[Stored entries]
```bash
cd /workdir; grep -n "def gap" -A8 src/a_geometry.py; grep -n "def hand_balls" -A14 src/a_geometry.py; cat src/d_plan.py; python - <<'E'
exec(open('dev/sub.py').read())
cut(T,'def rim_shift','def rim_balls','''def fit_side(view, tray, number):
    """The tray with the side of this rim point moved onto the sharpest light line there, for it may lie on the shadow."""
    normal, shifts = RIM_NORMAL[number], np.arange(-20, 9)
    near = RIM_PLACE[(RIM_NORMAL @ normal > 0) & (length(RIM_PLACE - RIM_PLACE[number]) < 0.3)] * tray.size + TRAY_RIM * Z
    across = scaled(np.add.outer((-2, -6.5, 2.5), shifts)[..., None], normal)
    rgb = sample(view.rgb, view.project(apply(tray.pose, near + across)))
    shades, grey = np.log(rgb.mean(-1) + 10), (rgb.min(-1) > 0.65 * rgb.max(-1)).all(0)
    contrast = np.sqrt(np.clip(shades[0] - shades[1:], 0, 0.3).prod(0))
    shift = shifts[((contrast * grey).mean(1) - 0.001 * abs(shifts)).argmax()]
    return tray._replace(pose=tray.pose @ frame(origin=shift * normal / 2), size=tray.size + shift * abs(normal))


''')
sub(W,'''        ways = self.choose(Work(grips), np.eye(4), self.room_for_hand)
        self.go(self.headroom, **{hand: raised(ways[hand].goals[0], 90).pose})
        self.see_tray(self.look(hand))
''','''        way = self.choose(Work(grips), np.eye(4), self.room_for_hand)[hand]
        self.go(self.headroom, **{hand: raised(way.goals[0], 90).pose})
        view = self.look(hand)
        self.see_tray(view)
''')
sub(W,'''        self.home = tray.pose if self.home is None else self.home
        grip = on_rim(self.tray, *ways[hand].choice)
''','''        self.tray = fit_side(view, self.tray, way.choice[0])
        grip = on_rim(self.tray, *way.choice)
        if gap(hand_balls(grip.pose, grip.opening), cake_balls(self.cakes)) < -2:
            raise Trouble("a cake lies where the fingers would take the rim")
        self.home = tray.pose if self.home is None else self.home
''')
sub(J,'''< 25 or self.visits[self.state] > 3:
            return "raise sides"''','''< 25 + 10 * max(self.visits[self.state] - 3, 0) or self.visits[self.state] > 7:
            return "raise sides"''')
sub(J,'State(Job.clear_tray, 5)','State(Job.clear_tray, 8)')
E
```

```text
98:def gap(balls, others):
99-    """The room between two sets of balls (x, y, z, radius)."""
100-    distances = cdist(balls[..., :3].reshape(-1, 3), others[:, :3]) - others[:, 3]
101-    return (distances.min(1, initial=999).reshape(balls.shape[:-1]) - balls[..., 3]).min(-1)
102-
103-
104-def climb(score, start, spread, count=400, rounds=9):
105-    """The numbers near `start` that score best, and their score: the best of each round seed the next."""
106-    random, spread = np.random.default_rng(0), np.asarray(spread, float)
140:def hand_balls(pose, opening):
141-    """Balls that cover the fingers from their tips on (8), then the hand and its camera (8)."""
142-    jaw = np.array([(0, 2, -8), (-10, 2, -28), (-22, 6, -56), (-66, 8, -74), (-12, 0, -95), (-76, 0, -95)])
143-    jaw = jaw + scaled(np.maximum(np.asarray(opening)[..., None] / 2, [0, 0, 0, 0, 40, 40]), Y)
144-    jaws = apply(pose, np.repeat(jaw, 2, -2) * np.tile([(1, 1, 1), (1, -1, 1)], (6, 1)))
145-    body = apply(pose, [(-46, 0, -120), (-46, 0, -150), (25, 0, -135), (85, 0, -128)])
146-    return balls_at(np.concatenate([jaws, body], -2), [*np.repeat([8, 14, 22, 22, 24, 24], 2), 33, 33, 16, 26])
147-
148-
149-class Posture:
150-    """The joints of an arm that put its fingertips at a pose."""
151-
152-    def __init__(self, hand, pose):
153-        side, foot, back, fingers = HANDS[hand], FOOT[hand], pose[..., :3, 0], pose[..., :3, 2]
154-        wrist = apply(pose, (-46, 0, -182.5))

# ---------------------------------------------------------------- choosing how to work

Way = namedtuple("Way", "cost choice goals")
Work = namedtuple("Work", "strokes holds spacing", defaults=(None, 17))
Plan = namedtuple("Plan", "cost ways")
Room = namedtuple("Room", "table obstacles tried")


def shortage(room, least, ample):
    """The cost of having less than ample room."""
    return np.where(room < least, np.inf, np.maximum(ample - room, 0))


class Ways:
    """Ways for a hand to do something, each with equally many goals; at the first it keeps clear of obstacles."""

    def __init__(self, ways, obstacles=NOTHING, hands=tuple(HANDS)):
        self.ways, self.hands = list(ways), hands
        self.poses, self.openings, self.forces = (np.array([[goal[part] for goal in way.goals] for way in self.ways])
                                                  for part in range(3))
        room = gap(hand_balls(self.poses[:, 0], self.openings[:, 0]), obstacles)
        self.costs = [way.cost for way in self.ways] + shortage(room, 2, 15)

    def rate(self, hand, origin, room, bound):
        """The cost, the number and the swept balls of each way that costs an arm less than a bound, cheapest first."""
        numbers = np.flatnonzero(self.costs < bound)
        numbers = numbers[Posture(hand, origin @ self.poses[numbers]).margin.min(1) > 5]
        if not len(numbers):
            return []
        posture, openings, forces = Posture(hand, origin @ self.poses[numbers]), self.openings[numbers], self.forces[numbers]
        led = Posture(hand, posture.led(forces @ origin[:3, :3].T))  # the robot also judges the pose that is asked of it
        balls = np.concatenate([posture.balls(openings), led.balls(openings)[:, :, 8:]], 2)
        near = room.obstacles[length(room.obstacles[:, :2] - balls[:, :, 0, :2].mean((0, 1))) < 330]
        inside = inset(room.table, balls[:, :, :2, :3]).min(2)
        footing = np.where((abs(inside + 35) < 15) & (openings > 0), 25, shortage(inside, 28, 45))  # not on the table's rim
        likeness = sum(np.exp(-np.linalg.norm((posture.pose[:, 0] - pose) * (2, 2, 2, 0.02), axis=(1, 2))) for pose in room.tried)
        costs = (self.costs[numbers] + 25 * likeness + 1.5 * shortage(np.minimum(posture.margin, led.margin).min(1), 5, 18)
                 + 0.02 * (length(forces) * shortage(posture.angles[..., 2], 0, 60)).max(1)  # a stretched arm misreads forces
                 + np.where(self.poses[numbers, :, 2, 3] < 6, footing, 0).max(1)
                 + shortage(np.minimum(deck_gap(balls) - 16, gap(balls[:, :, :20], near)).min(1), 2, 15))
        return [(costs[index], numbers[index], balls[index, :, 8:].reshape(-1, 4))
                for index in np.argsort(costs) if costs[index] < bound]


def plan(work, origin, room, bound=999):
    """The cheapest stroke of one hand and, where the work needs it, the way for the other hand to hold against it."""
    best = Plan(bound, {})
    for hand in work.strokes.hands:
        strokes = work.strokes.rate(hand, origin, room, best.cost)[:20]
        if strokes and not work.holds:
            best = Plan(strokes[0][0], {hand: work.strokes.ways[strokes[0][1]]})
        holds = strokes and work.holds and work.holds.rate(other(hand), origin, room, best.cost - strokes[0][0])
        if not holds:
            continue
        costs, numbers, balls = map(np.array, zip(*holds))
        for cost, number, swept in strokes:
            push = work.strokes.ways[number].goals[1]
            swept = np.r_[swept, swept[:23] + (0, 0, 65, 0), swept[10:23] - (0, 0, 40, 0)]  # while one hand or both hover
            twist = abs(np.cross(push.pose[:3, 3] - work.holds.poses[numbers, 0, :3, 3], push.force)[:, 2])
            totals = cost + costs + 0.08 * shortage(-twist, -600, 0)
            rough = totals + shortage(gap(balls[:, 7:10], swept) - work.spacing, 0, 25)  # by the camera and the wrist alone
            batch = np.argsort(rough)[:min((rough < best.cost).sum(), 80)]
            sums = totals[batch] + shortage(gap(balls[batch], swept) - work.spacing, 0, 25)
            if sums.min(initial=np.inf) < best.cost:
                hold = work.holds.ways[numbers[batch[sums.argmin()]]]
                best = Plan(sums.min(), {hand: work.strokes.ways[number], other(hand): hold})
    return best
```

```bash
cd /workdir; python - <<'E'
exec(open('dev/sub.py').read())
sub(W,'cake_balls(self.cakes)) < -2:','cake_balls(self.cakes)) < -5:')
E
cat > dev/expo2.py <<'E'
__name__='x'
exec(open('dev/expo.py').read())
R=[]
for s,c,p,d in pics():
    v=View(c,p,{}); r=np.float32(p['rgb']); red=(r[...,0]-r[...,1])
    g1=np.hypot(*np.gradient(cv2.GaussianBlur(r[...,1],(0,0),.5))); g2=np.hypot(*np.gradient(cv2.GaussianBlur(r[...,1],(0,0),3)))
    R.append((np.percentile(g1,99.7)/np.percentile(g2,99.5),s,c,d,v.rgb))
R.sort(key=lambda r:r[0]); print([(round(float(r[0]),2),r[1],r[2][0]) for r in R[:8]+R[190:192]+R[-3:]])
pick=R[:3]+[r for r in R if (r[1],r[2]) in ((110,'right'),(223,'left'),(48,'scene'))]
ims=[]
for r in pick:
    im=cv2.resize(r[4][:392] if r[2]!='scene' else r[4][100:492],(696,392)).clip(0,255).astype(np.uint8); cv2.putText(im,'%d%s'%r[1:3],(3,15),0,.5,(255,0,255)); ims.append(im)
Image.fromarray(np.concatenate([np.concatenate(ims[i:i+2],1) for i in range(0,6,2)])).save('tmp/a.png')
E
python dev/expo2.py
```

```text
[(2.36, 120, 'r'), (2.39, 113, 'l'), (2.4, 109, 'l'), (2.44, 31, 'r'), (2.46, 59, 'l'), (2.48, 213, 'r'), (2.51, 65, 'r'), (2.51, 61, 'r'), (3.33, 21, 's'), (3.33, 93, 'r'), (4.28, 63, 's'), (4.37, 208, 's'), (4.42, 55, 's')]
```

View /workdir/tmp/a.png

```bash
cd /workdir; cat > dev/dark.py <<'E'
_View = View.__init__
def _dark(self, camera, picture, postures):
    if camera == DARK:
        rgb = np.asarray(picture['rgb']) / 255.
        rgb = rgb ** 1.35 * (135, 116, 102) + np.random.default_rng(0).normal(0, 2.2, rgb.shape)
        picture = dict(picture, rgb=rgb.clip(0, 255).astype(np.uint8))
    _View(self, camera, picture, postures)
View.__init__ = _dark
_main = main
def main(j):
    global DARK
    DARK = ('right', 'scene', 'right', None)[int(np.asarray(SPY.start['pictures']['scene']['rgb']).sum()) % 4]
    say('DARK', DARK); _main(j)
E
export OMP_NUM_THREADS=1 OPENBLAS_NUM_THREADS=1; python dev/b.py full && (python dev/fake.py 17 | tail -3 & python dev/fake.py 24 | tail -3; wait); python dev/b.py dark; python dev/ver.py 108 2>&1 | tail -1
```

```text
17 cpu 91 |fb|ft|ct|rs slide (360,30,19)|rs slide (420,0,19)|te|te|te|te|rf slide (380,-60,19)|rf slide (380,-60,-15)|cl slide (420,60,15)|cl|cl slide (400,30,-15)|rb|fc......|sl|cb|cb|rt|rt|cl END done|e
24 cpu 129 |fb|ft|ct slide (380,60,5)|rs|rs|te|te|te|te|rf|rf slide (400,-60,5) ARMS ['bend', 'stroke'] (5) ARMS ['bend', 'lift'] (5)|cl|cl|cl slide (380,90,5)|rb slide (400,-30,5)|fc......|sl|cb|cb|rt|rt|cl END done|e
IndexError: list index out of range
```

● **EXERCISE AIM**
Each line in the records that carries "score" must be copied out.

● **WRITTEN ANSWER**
104-def climb(score, start, spread, count=400, rounds=9):
105-    """The numbers near `start` that score best, and their score: the best of each round seed the next."""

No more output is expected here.